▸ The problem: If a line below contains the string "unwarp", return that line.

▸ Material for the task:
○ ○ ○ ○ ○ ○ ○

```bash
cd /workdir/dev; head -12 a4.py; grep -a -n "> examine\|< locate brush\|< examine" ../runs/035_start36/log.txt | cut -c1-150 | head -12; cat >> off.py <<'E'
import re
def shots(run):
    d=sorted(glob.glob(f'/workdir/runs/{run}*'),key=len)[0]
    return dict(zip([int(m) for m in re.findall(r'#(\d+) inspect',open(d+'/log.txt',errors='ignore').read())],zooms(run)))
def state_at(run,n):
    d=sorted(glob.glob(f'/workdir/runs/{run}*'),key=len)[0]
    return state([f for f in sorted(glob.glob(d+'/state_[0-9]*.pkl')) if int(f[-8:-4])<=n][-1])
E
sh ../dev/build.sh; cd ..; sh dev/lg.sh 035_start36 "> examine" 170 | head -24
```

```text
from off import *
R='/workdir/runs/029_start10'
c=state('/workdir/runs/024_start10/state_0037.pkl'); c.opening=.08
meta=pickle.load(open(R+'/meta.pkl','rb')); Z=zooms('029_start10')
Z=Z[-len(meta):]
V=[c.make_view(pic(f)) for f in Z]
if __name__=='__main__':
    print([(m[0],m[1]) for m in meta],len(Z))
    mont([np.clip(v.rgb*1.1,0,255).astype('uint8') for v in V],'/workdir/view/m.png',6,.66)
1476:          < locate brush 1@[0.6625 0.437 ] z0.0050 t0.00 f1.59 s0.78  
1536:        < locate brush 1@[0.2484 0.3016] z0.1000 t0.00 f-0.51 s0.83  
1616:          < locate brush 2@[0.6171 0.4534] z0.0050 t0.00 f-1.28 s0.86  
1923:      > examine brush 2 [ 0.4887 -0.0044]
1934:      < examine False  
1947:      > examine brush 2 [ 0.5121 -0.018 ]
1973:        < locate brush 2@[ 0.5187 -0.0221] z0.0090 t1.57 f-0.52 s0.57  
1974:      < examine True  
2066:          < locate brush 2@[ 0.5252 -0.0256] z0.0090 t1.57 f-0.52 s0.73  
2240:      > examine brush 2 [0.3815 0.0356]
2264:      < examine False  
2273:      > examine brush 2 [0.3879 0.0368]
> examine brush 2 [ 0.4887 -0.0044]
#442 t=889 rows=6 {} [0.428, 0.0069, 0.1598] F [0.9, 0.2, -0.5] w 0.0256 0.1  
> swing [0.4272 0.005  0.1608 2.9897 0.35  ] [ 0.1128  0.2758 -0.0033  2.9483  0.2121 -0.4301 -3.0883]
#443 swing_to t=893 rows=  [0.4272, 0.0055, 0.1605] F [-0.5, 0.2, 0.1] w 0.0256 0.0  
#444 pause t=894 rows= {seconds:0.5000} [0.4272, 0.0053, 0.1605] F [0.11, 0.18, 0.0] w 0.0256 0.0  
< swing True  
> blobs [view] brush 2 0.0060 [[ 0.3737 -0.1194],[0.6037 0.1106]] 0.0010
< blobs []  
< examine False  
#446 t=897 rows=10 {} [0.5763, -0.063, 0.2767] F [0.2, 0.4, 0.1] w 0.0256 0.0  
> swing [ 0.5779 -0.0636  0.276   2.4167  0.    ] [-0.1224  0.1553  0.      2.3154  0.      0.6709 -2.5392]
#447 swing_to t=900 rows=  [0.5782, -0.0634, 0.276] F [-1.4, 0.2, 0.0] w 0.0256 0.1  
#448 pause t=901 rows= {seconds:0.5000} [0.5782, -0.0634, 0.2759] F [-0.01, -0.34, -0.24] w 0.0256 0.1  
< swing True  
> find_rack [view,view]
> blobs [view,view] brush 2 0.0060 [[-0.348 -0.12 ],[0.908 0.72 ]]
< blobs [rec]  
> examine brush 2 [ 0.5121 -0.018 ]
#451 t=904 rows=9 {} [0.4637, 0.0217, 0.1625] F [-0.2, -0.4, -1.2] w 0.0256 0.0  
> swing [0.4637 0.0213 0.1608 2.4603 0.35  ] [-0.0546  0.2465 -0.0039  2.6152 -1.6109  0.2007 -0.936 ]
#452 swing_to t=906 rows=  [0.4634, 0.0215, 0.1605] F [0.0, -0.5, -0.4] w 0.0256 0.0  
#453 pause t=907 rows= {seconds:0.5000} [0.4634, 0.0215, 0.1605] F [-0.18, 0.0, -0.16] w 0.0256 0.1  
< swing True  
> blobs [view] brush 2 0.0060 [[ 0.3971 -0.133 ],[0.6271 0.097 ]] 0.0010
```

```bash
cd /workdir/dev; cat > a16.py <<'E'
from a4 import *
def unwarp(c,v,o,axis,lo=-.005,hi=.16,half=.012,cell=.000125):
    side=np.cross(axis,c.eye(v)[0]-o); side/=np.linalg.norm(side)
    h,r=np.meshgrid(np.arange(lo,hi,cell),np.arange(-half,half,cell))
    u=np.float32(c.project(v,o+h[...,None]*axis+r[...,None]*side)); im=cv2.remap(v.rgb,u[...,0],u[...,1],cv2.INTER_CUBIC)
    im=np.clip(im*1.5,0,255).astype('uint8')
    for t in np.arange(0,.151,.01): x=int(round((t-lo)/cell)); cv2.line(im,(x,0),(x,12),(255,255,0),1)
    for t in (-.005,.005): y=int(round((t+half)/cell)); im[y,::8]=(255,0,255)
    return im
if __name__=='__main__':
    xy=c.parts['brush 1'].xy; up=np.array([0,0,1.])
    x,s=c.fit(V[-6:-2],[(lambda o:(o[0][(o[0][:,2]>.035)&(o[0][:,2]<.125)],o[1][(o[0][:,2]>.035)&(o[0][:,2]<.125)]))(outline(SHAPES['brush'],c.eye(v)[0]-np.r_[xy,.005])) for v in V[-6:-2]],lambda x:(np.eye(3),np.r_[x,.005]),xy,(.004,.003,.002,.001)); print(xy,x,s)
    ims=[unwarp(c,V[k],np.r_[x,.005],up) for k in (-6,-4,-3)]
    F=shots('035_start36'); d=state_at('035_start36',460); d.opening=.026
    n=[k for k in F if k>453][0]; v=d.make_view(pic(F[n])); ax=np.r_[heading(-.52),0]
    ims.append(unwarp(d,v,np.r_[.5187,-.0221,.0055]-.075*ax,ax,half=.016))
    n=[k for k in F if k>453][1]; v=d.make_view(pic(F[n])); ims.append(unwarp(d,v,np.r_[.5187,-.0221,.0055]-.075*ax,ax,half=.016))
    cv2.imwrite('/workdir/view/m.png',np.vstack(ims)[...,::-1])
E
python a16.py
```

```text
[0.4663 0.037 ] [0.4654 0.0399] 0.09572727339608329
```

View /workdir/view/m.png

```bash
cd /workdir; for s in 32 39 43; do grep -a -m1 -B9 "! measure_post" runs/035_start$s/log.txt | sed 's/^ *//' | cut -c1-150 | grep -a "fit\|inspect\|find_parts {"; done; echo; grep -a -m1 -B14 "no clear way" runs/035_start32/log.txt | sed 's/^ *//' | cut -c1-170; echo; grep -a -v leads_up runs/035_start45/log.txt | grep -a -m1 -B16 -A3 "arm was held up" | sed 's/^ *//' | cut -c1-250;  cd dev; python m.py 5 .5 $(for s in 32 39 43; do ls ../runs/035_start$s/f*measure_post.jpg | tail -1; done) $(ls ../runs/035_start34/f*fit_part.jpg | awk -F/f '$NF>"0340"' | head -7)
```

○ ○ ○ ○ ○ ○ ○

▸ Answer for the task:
def unwarp(c,v,o,axis,lo=-.005,hi=.16,half=.012,cell=.000125):
    ims=[unwarp(c,V[k],np.r_[x,.005],up) for k in (-6,-4,-3)]
    ims.append(unwarp(d,v,np.r_[.5187,-.0221,.0055]-.075*ax,ax,half=.016))
    n=[k for k in F if k>453][1]; v=d.make_view(pic(F[n])); ims.append(unwarp(d,v,np.r_[.5187,-.0221,.0055]-.075*ax,ax,half=.016))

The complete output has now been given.